You never know what’s just around the corner. The worst can happen when you least expect it, and you may be faced with a bill you’ve not accounted for this month – whether that’s because of urgent car or home repairs, or even medical bills. Thankfully, some lenders can offer you the funds you need to deal with a crisis. Payday loans bad credit and same-day loans are both types of short-term loans that you can take advantage of when you need them most. Read on as we explore these loans in more detail.
What is a short-term loan?
A short-term loan is a loan that is typically paid off over a period of anywhere between a month, to a year. This depends on the lender and the loan that you choose to apply for. They are most commonly used as a way of getting funds quickly, for example, if you are faced with an unexpected bill and your cash flow for the month won’t stretch to cover it. These loans are provided by alternative, online direct lenders that tend to have more lenient requirements than you’d find with traditional bank loans, which is another factor that sets them apart from the rest. Below, we’ll explore the benefits and some of the options that you can choose from if you think you could benefit from a short-term loan.
What are the benefits?
There are a few advantages that come with this type of loan, the first being that they are incredibly easy to apply for. Alternative lenders are based online so that application and approval process can be done from the comfort of your own home, with just a few simple pieces of information. Your application is reviewed, and a decision will be made based on affordability, rather than your credit score, or how you’ve paid your bills in the past, which is another huge benefit. Some lenders can provide money in your account the very same day that you apply – so if you need emergency funds, you don’t have to wait around for them. There is a huge range of options to choose from depending on which terms suit your needs best. Here are a few of the most popular options to choose from when it comes to short-term loans.

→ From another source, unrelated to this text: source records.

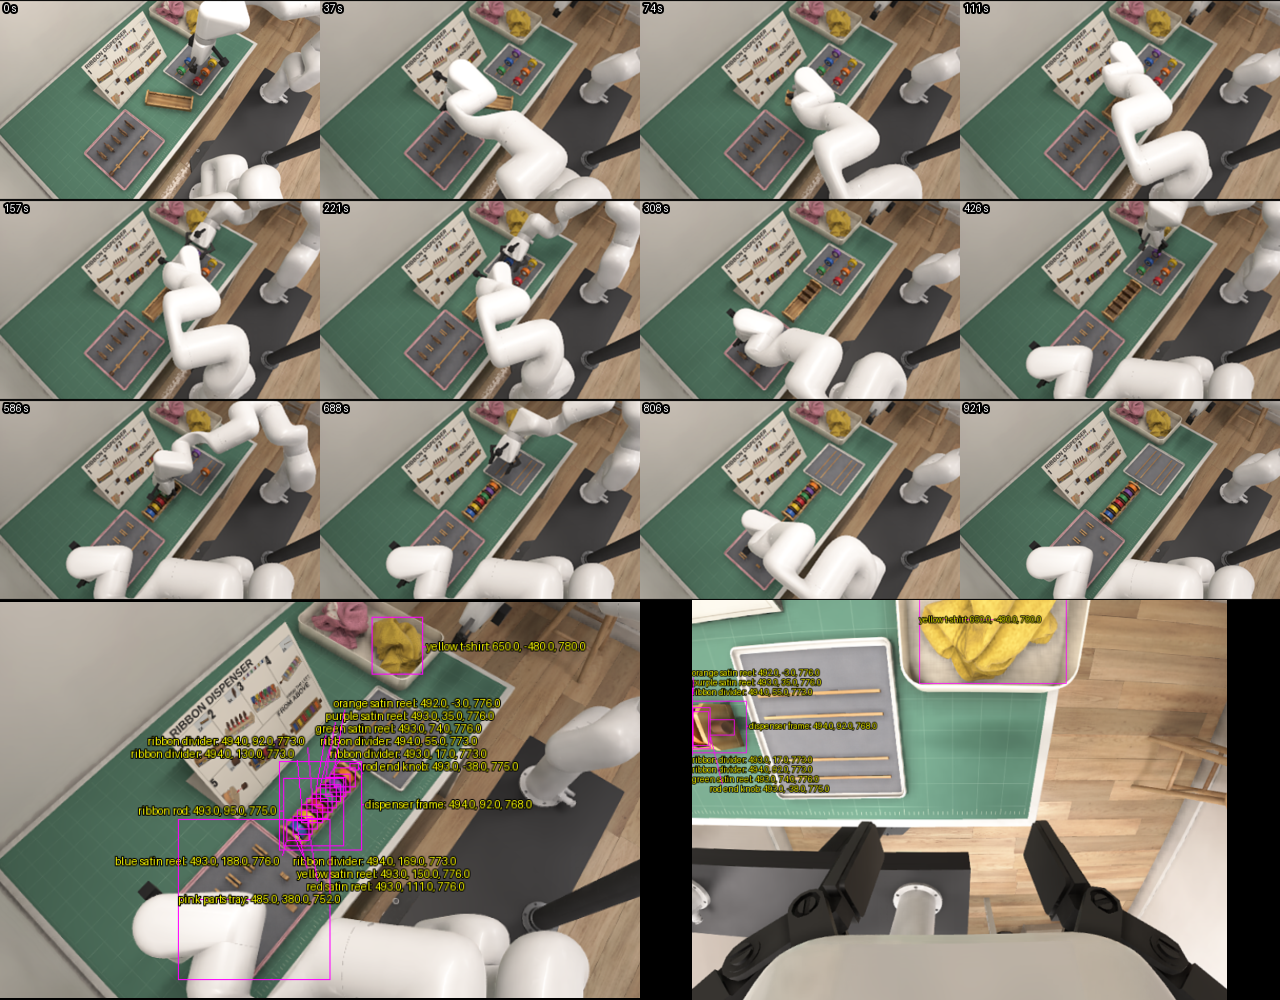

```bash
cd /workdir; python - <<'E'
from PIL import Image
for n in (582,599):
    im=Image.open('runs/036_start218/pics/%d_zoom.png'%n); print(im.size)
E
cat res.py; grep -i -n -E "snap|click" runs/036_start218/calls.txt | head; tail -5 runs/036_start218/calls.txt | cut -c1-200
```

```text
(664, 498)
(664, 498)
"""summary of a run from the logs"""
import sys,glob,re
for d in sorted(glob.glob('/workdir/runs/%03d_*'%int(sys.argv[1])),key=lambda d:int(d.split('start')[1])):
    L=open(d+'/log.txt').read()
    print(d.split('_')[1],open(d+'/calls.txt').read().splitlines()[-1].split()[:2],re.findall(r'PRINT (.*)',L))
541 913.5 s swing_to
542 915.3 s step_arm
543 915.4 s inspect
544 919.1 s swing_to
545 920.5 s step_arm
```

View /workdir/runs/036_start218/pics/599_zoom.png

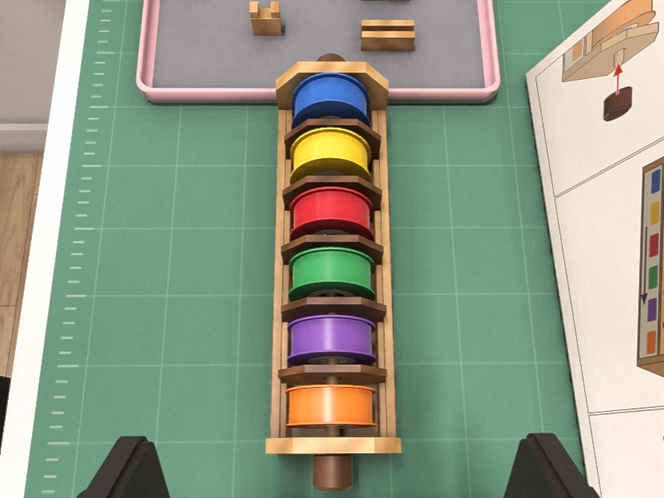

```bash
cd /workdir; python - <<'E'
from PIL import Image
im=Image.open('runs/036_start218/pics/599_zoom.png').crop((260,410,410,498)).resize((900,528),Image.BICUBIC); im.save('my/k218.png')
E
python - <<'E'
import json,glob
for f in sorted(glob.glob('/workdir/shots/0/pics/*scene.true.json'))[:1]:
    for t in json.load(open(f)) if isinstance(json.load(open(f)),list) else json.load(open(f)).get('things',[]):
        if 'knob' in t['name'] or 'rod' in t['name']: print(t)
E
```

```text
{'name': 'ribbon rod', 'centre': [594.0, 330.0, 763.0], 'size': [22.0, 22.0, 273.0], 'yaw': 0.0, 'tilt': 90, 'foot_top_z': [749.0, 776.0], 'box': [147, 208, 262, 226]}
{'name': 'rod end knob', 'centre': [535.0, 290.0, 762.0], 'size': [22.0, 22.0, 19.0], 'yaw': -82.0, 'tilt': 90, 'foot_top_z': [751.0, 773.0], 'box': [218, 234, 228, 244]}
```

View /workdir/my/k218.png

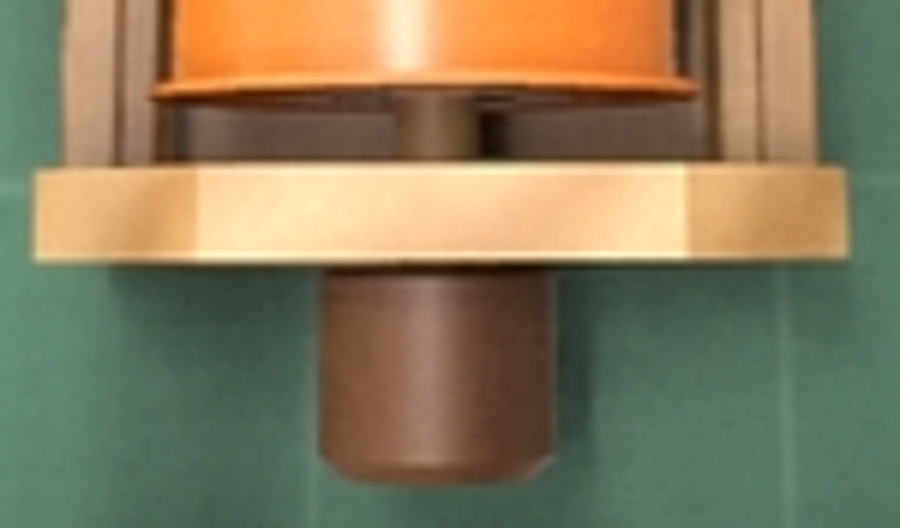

These loans are some of the shortest on the list when it comes to the repayment period. They are there to help tide you over if you’re struggling to stretch your income to the end of the month due to an unprecedented crisis. These loans will typically need to be paid off when your monthly wage comes in. They have a repayment period of around a month, and because of this, they often have some of the highest interest rates. Whilst they can be used if you are struggling, you should make sure that you can afford to pay off the loan, with the accurate amount of interest applied before applying. They are accessible for those who have a bad credit history, and they’re easy and quick to apply for.
Loans for bad credit
Bad credit loans are different to payday loans as they have slightly longer repayment terms. They are still classed as short-term loans, but the term tends to range from between 3-6 months, spreading the cost of the amount you choose to borrow. They allow you to borrow a small amount of money, and online direct lenders that offer these loans make their approval decisions on affordability, rather than credit score so they are highly accessible. Again, it’s always best to check the interest rates with these loans, especially if you have a low credit score.
Same day loans
There may come a time when you need money, quickly – to help you deal with an emergency. This is where same-day loans can come in useful. These loans are another type of short-term option that, like bad credit loans, typically have a repayment term of 3-6 months. Because online lenders have an easy application process and don’t require as much information as traditional lenders do, you can complete your application, and be approved the same day. Lenders will work as quickly as possible to decide on line with affordability checks, so you can benefit from the amount of cash you need when you need it most.